Is the Stock a Bargain or a Value Trap?

At 357 yen, Metaplanet’s stock seems dirt cheap. But here’s the rub: the 1,000-yen conversion price implies the market has zero faith in a turnaround without a Bitcoin moonshot. For context, even MicroStrategy’s legendary BTC bets didn’t face this level of skepticism. If you’re eyeing this stock, ask yourself: Do you feel lucky? Because this isn’t investing—it’s gambling on crypto volatility with extra steps.

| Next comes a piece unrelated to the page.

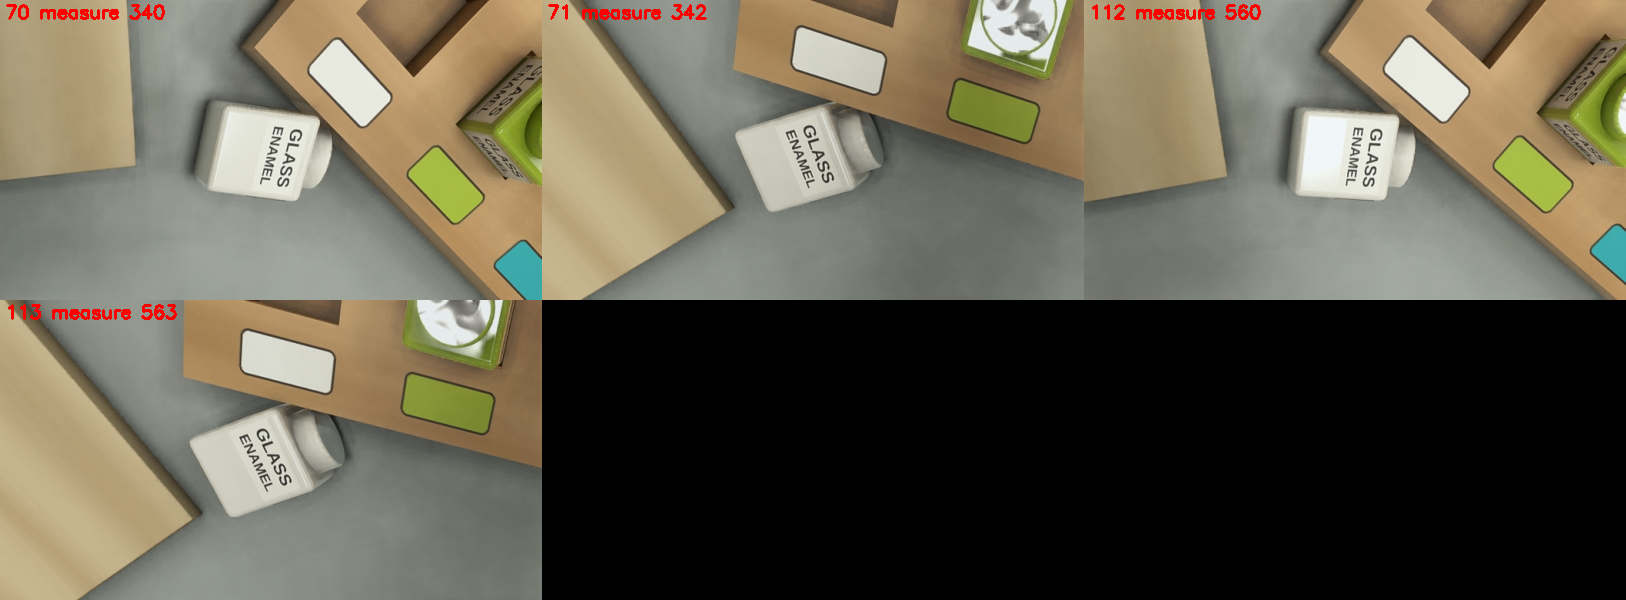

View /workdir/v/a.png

The Bigger Picture: Corporate Bitcoin Bets Gone Wrong

Metaplanet isn’t alone. Companies worldwide piled into crypto during the mania, only to get burned when the music stopped. Remember when Tesla dumped 75% of its BTC stash at a loss? Or Block’s $200M Bitcoin write-down? These cautionary tales suggest Metaplanet’s woes might just be starting. (Source: Bloomberg)

FAQ: Your Burning Questions Answered

What’s the "MERCURY" plan?

A capital raise via 23.61M preferential shares (900 yen each) to avoid selling Bitcoin. Includes 4.9% dividends and 1,000-yen conversion.

How bad are Metaplanet’s Bitcoin losses?

24% underwater—30,823 BTC bought at $107,911 now worth ~$82,000 each.

Should I buy Metaplanet stock now?

High-risk play. Only suits investors who believe Bitcoin will surge past $110K soon. This article does not constitute investment advice.